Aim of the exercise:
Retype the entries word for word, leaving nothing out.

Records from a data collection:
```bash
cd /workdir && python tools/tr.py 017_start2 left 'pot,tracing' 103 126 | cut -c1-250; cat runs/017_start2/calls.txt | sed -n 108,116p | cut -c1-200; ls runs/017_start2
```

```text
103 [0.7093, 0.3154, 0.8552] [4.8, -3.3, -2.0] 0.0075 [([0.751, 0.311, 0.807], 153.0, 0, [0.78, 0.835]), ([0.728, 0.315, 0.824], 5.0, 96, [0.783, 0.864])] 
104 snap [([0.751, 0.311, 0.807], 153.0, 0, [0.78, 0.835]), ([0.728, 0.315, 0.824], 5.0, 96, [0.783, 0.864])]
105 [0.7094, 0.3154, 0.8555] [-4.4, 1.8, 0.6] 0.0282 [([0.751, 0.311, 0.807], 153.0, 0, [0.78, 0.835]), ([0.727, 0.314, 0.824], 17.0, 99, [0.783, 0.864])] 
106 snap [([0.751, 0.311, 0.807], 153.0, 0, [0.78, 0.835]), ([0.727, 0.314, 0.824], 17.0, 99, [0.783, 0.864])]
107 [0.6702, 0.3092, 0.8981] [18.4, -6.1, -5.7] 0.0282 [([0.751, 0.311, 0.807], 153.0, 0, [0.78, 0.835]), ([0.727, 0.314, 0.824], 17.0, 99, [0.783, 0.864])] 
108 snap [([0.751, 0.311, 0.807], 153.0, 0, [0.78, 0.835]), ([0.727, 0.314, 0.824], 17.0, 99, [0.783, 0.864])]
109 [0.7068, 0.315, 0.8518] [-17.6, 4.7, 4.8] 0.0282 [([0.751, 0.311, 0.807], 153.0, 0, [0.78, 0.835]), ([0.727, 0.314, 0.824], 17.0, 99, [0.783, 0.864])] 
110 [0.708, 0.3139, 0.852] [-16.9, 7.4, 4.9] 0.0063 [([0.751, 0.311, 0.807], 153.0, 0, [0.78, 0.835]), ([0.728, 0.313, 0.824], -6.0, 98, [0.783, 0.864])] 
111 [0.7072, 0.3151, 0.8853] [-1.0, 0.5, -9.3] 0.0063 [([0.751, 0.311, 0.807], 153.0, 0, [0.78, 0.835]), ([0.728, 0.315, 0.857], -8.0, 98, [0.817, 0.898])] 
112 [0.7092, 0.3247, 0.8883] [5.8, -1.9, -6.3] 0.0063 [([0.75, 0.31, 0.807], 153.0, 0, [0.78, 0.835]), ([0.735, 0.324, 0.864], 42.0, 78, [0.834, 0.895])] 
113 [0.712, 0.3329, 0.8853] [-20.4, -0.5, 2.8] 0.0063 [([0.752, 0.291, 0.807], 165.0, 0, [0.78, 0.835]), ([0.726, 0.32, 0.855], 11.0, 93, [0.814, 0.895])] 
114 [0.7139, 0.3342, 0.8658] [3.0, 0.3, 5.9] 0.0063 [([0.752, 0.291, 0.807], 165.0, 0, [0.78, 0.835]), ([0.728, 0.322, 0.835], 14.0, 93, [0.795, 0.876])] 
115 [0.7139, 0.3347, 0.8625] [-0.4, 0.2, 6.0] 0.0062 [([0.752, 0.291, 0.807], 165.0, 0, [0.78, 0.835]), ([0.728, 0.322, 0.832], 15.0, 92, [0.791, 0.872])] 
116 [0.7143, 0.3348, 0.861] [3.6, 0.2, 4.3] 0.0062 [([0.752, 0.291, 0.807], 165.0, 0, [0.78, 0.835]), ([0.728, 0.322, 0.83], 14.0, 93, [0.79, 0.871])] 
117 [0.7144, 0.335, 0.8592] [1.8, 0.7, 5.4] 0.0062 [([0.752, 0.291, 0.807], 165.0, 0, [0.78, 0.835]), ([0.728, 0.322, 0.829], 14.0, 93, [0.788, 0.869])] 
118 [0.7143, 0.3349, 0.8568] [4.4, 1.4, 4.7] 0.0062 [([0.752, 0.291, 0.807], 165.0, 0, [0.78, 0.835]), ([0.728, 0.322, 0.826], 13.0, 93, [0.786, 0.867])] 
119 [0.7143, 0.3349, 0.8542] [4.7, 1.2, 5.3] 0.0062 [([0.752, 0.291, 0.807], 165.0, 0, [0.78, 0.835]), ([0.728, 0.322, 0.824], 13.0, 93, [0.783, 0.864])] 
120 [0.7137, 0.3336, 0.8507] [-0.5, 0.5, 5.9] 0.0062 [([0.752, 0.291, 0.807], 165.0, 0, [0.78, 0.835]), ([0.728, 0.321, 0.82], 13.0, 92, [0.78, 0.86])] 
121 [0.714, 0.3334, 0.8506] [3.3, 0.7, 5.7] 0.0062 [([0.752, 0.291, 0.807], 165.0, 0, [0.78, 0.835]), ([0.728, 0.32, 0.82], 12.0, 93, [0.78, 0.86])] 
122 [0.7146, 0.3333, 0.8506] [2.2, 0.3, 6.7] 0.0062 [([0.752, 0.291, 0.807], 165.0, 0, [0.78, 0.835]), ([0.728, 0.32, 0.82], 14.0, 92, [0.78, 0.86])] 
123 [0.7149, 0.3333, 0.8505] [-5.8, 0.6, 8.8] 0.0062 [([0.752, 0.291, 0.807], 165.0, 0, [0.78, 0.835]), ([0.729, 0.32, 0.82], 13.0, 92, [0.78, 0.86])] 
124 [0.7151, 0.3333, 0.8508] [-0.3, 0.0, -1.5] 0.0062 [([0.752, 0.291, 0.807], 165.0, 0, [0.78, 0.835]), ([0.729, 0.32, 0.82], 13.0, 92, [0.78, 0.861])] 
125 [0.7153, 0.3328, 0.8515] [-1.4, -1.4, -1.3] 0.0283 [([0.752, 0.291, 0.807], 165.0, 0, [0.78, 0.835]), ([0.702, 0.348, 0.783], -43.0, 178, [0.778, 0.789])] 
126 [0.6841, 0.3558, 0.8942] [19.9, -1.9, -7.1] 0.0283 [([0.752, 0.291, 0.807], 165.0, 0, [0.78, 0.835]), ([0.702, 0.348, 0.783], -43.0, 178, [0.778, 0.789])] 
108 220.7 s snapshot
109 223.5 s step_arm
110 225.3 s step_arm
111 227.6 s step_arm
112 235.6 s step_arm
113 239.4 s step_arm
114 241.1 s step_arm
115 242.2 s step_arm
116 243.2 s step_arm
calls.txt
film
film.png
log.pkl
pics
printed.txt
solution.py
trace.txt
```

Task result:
```bash
cd /workdir && python tools/tr.py 017_start2 left 'pot,tracing' 103 126 | cut -c1-250; cat runs/017_start2/calls.txt | sed -n 108,116p | cut -c1-200; ls runs/017_start2
```

```text
103 [0.7093, 0.3154, 0.8552] [4.8, -3.3, -2.0] 0.0075 [([0.751, 0.311, 0.807], 153.0, 0, [0.78, 0.835]), ([0.728, 0.315, 0.824], 5.0, 96, [0.783, 0.864])] 
104 snap [([0.751, 0.311, 0.807], 153.0, 0, [0.78, 0.835]), ([0.728, 0.315, 0.824], 5.0, 96, [0.783, 0.864])]
105 [0.7094, 0.3154, 0.8555] [-4.4, 1.8, 0.6] 0.0282 [([0.751, 0.311, 0.807], 153.0, 0, [0.78, 0.835]), ([0.727, 0.314, 0.824], 17.0, 99, [0.783, 0.864])] 
106 snap [([0.751, 0.311, 0.807], 153.0, 0, [0.78, 0.835]), ([0.727, 0.314, 0.824], 17.0, 99, [0.783, 0.864])]
107 [0.6702, 0.3092, 0.8981] [18.4, -6.1, -5.7] 0.0282 [([0.751, 0.311, 0.807], 153.0, 0, [0.78, 0.835]), ([0.727, 0.314, 0.824], 17.0, 99, [0.783, 0.864])] 
108 snap [([0.751, 0.311, 0.807], 153.0, 0, [0.78, 0.835]), ([0.727, 0.314, 0.824], 17.0, 99, [0.783, 0.864])]
109 [0.7068, 0.315, 0.8518] [-17.6, 4.7, 4.8] 0.0282 [([0.751, 0.311, 0.807], 153.0, 0, [0.78, 0.835]), ([0.727, 0.314, 0.824], 17.0, 99, [0.783, 0.864])] 
110 [0.708, 0.3139, 0.852] [-16.9, 7.4, 4.9] 0.0063 [([0.751, 0.311, 0.807], 153.0, 0, [0.78, 0.835]), ([0.728, 0.313, 0.824], -6.0, 98, [0.783, 0.864])] 
111 [0.7072, 0.3151, 0.8853] [-1.0, 0.5, -9.3] 0.0063 [([0.751, 0.311, 0.807], 153.0, 0, [0.78, 0.835]), ([0.728, 0.315, 0.857], -8.0, 98, [0.817, 0.898])] 
112 [0.7092, 0.3247, 0.8883] [5.8, -1.9, -6.3] 0.0063 [([0.75, 0.31, 0.807], 153.0, 0, [0.78, 0.835]), ([0.735, 0.324, 0.864], 42.0, 78, [0.834, 0.895])] 
113 [0.712, 0.3329, 0.8853] [-20.4, -0.5, 2.8] 0.0063 [([0.752, 0.291, 0.807], 165.0, 0, [0.78, 0.835]), ([0.726, 0.32, 0.855], 11.0, 93, [0.814, 0.895])] 
114 [0.7139, 0.3342, 0.8658] [3.0, 0.3, 5.9] 0.0063 [([0.752, 0.291, 0.807], 165.0, 0, [0.78, 0.835]), ([0.728, 0.322, 0.835], 14.0, 93, [0.795, 0.876])] 
115 [0.7139, 0.3347, 0.8625] [-0.4, 0.2, 6.0] 0.0062 [([0.752, 0.291, 0.807], 165.0, 0, [0.78, 0.835]), ([0.728, 0.322, 0.832], 15.0, 92, [0.791, 0.872])] 
116 [0.7143, 0.3348, 0.861] [3.6, 0.2, 4.3] 0.0062 [([0.752, 0.291, 0.807], 165.0, 0, [0.78, 0.835]), ([0.728, 0.322, 0.83], 14.0, 93, [0.79, 0.871])] 
117 [0.7144, 0.335, 0.8592] [1.8, 0.7, 5.4] 0.0062 [([0.752, 0.291, 0.807], 165.0, 0, [0.78, 0.835]), ([0.728, 0.322, 0.829], 14.0, 93, [0.788, 0.869])] 
118 [0.7143, 0.3349, 0.8568] [4.4, 1.4, 4.7] 0.0062 [([0.752, 0.291, 0.807], 165.0, 0, [0.78, 0.835]), ([0.728, 0.322, 0.826], 13.0, 93, [0.786, 0.867])] 
119 [0.7143, 0.3349, 0.8542] [4.7, 1.2, 5.3] 0.0062 [([0.752, 0.291, 0.807], 165.0, 0, [0.78, 0.835]), ([0.728, 0.322, 0.824], 13.0, 93, [0.783, 0.864])] 
120 [0.7137, 0.3336, 0.8507] [-0.5, 0.5, 5.9] 0.0062 [([0.752, 0.291, 0.807], 165.0, 0, [0.78, 0.835]), ([0.728, 0.321, 0.82], 13.0, 92, [0.78, 0.86])] 
121 [0.714, 0.3334, 0.8506] [3.3, 0.7, 5.7] 0.0062 [([0.752, 0.291, 0.807], 165.0, 0, [0.78, 0.835]), ([0.728, 0.32, 0.82], 12.0, 93, [0.78, 0.86])] 
122 [0.7146, 0.3333, 0.8506] [2.2, 0.3, 6.7] 0.0062 [([0.752, 0.291, 0.807], 165.0, 0, [0.78, 0.835]), ([0.728, 0.32, 0.82], 14.0, 92, [0.78, 0.86])] 
123 [0.7149, 0.3333, 0.8505] [-5.8, 0.6, 8.8] 0.0062 [([0.752, 0.291, 0.807], 165.0, 0, [0.78, 0.835]), ([0.729, 0.32, 0.82], 13.0, 92, [0.78, 0.86])] 
124 [0.7151, 0.3333, 0.8508] [-0.3, 0.0, -1.5] 0.0062 [([0.752, 0.291, 0.807], 165.0, 0, [0.78, 0.835]), ([0.729, 0.32, 0.82], 13.0, 92, [0.78, 0.861])] 
125 [0.7153, 0.3328, 0.8515] [-1.4, -1.4, -1.3] 0.0283 [([0.752, 0.291, 0.807], 165.0, 0, [0.78, 0.835]), ([0.702, 0.348, 0.783], -43.0, 178, [0.778, 0.789])] 
126 [0.6841, 0.3558, 0.8942] [19.9, -1.9, -7.1] 0.0283 [([0.752, 0.291, 0.807], 165.0, 0, [0.78, 0.835]), ([0.702, 0.348, 0.783], -43.0, 178, [0.778, 0.789])] 
108 220.7 s snapshot
109 223.5 s step_arm
110 225.3 s step_arm
111 227.6 s step_arm
112 235.6 s step_arm
113 239.4 s step_arm
114 241.1 s step_arm
115 242.2 s step_arm
116 243.2 s step_arm
calls.txt
film
film.png
log.pkl
pics
printed.txt
solution.py
trace.txt
```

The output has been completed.